CO Adsorption on Pd(100) Revisited by Sum Frequency Generation: Evidence for Two Adsorption Sites in the Compression Stage

摘要

Sum frequency generation (SFG) and low-energy electron diffraction (LEED) have been used to revisit CO adsorption on Pd(100) from very low coverages up to saturation at 300 K. Below 0.5 ML, variations of SFG frequency and intensity with coverage are consistent with IRAS results from the literature. Novel observations are done above 0.5 ML, where the CO adlayer compression takes place. The existing compression model postulates the coexistence of compressed and uncompressed CO. We observe two bands in the spectral region of bridge sites and assign them to compressed and uncompressed CO. Both types of CO behave very differently: the molecular hyperpolarizability at compressed sites is smaller by a factor of 2 than at uncompressed sites.
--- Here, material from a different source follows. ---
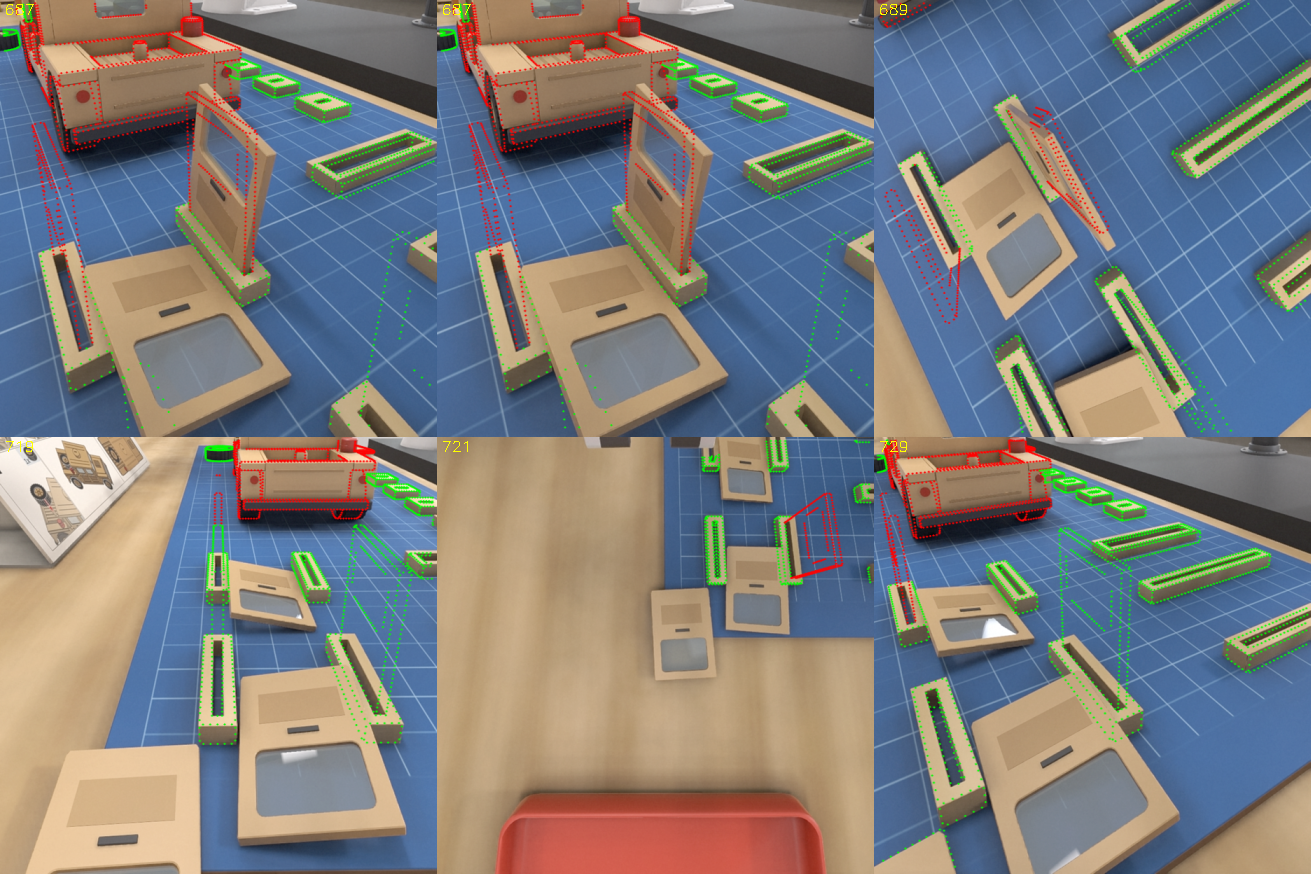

The frequency of uncompressed CO red-shifts during compression as the partial coverage decreases, while that of compressed CO continues to blue-shift as coverage increases. In the time domain, the coexistence of compressed and uncompressed sites results in oscillations in the decay of SFG intensity. A strong decrease from 690 to 222 fs of the phase relaxation time of uncompressed CO is observed during compression, indicating a stronger coupling to the substrate. These results are complemented by calculations of dipole-dipole interactions and DFT VASP calculations. While continuing blue-shift of compressed sites reflects a combination of increasing dipolar coupling and chemisorption change with coverage like below 0.5 ML, the very large red-shift amplitude of uncompressed CO indicates a large chemical contribution opposite to compressed CO. DFT VASP calculations allow us to follow the surface structure evolution from 0.5 to 0.67 ML and CO frequency changes with coverage. Pd atoms below compressed CO rows are pushed up, and compressed CO is tilted by 8- 9° with respect to the surface normal. A frequency split between compressed and uncompressed CO is found in agreement with experimental data. These results suggest that while compressed CO is less strongly bonded as compression proceeds the remaining uncompressed CO is more strongly bonded.